EXHIBIT 99.2


                       FIRST AMENDMENT TO
                       ------------------
              CREDIT AGREEMENT (364-DAY FACILITY)
              -----------------------------------


          THIS FIRST AMENDMENT TO CREDIT AGREEMENT (364-DAY
FACILITY) (this "First Amendment") is dated as of May 17, 1994
and is entered into by and among MATTEL, INC., a Delaware
corporation (the "Company"), THE FINANCIAL INSTITUTIONS LISTED ON
THE SIGNATURE PAGES HEREOF (the "Banks"), and BANK OF AMERICA
NATIONAL TRUST AND SAVINGS ASSOCIATION, as agent for the Banks
(the "Agent") and amends the Credit Agreement (364-Day Facility)
dated as of March 18, 1994 among the Company, the Banks and the
Agent (the "Agreement").

                            RECITAL
                            -------

          The Company has requested that the Banks and the Agent
amend the Agreement, and the Banks and Agent are willing to amend
the Agreement on the terms and conditions set forth herein.

          NOW, THEREFORE, the parties hereto agree as follows:

          1.   Terms.  All capitalized terms used herein have the
same meanings as in the Agreement unless otherwise defined
herein.  All references to the Agreement shall mean the Agreement
as hereby amended.


          2.   Amendments.  The parties hereto agree that the
Agreement is amended as follows:

          2.1  The definition of "Certificate of Deposit Rate"
within the definition of "CD Rate" in Section 1.1 of the
Agreement is amended by deleting "Reference Banks" on the next-to-
last line thereof and inserting "Agent" in lieu thereof.

          2.2  The proviso to Section 2.1 of the Agreement is
amended by amending and restating clause (ii) thereof in its
entirety as follows:

                    "(ii) if at any time between November 1 of
          each year and the Termination Date (the "Rating
          Period") the rating on the Company's long-term
          unsecured Indebtedness by any one of S&P, Moody's or
          Duff & Phelps is below investment grade, there shall be
          no Loans outstanding for 30 consecutive days during
          such Rating Period; provided, that if any of such
          ratings is first downgraded below investment grade
          within 30 consecutive days of the end of such Rating
          Period, there shall be no Loans outstanding from and
          after the


                               -1-

 
          date of such downgrade through and including
          the Termination Date, and in each case the Company
          shall prepay any outstanding Loans pursuant to Section
          2.6(b) to the extent required to not have any Loans
          outstanding during such period; and"
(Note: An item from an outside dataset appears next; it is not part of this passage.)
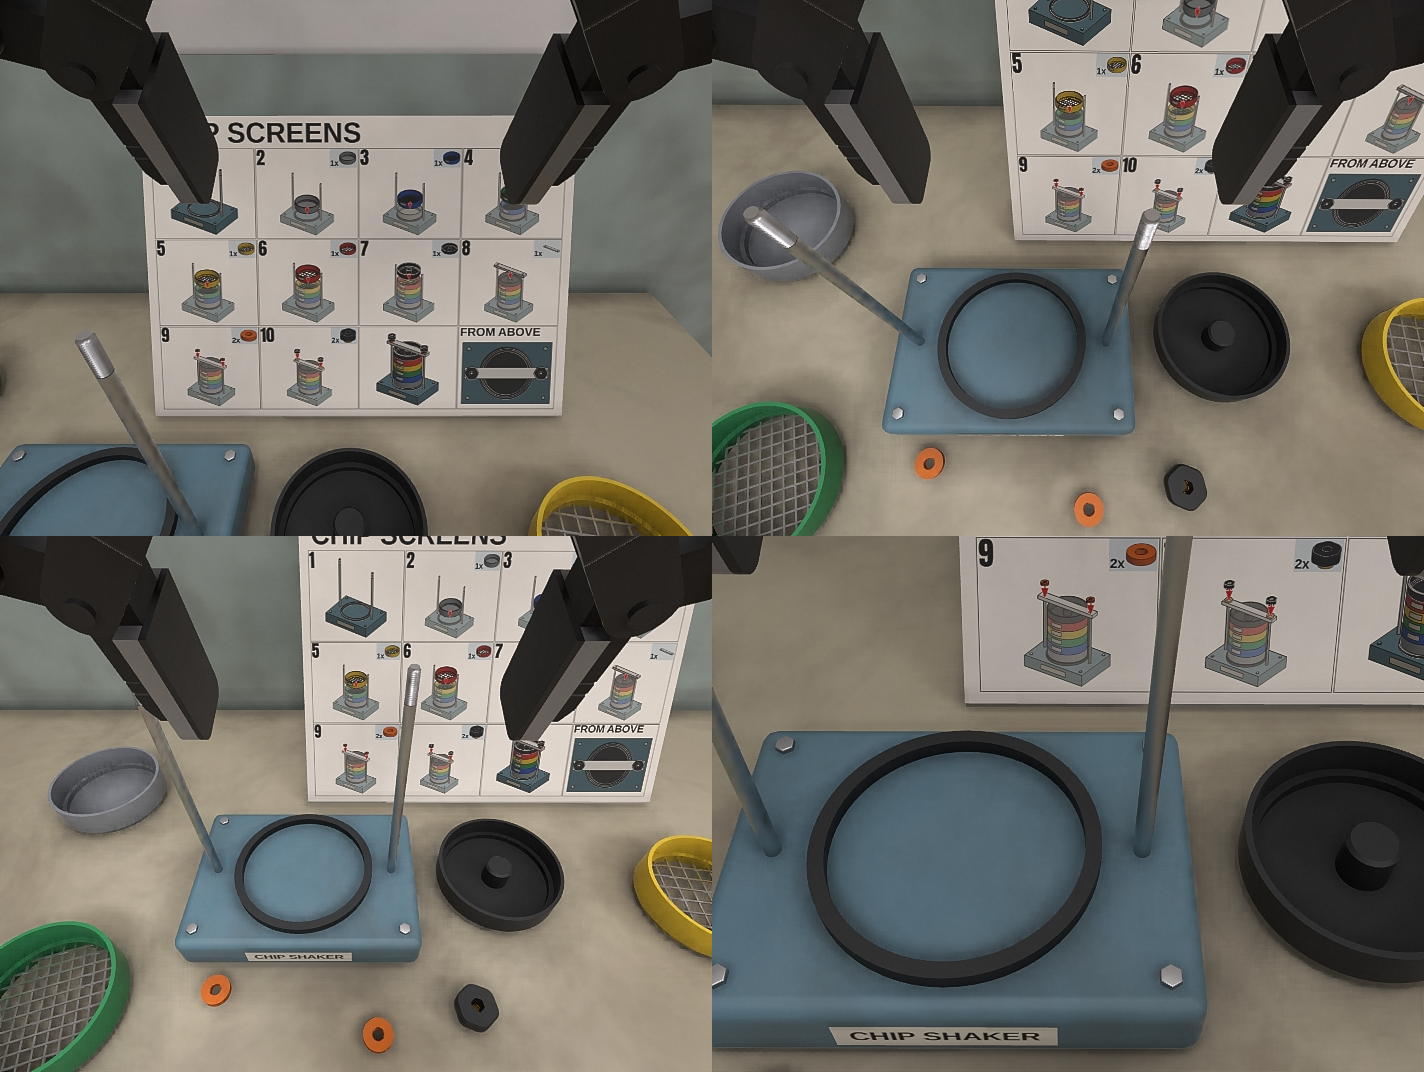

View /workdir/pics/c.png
          2.3  Section 2.5 of the Agreement is amended and
restated in its entirety as follows:

                    "2.5 Termination or Reduction of Aggregate
          Loan Commitment.

                    "(a)  Termination or Reduction.  The Company
          may from time to time, in accordance with Section
          2.5(b), reduce or terminate the Aggregate Loan
          Commitment.  Any change in the Aggregate Multi-Year
          Commitment or the Aggregate Receivables Commitment
          shall be effected pursuant to the Multi-Year Facility.

                    "(b) Procedures.  (i) The Company may effect
          the termination or reduction of the Aggregate Loan
          Commitment by delivering a written notice to the Agent,
          specifying the date and amount of such termination or
          reduction, not less than three Business Days' prior to
          the date of the requested termination or reduction.

                    "(ii)  Promptly after receipt of such notice
          (and in no event later than the end of the following
          Business Day), the Agent shall notify each Bank
          thereof.

                    "(iii)  Any partial reduction of the
          Aggregate Loan Commitment shall be in an aggregate
          minimum amount of $10,000,000, and integral multiples
          of $1,000,000 in excess of that amount.  Any reduction
          of the Aggregate Loan Commitment shall be applied to
          each Bank in accordance with such Bank's Pro Rata Share
          thereof.  Any reduction or termination of the Aggregate
          Loan Commitment shall be permanent.  All accrued
          commitment fees to, but not including the effective
          date of any termination of the Aggregate Loan
          Commitment, shall be paid on the effective date of such
          termination.

                    "(iv)  No reduction or termination of the
          Aggregate Loan Commitment shall be permitted if, after
          giving effect thereto and to any prepayments made on
          the effective date thereof, the outstanding principal
          amount of the Loans hereunder would exceed the
          Aggregate Loan Commitment.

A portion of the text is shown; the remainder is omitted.